Atari Star album cover
The Atari Star
Shrp Knf Cts Mtns  (Johann's Face)

by Marc Hirsh

originally published in Space City Rock, Fall 2002

Tension and release are common currency in pop music, and a hell of a lot of the stuff that irks me skews the ratio overwhelmingly towards the latter. Release, says I, must be earned; cranking out a payoff means nothing if it hasn’t been set up properly. Failure to recognize this results in the “don’t bore us, get to the chorus” mentality, the treatment of the Who’s “See Me Feel Me” (not the name of the song, not that anyone cares) as a single and the recent spate of oversingers that threatens to overtake the hearts and minds of impressionable music listeners like a lion bearing down on a limping gazelle.

Unresolved tension is a different story entirely.
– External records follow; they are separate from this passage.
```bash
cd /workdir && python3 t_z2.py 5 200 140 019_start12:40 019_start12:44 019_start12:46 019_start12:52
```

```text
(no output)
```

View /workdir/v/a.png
If the journey’s satisfying enough, it doesn’t ultimately matter where you end up. By design or no, the Atari Star’s Shrp Knf Cts Mtns embraces this philosophy, playing on our knowledge of the clichés that abound in the saturated alt-marketplace and defying our expectations at almost every turn. Just when you think that distortion is going to envelop the chorus of a song like “Someone More Deserving Than Myself,” it doesn’t, nor does singer Marc Ruvolo choose the moment to engage in increasingly impassioned emoting. Instead, they just hold steady, the instrumentation drier than a lint trap and the vocals no less stoic for being deliciously melodic. And that, through entirely passive means, jacks up the tension even further via the simple expedient of no release, which means we’re waiting, expectantly, for something to happen. And then they’ve got us. It’s not a question of the Atari Star failing to deliver so much as a decision to see what can legitimately be done to forestall resolution further.

In so doing, the band finds a comfortably nervous tone, that of a spring about to snap, and doesn’t deviate from it until “Archipelago,” a piano-and-violin ballad that closes the album with about the same degree of success as all album-closing piano-and-violin ballads. It dissipates the tension but doesn’t quite resolve it, and there’s a part of me that actually prefers it that way, as though resolution at that point in the album would somehow be dishonest to everything that’s come before. Sometimes endings aren’t so neat and tidy, and Shrp Knf Cts Mtns plays utterly fair by the rules it establishes; you may like it or loathe it, but it’s all of a piece, possessed of a singular sonic stamp like a skewed, electric John Wesley Harding played by the Flying Nun crowd circa the mid-’80s. And it unnerves me on a fundamental level like no band since Possum Dixon.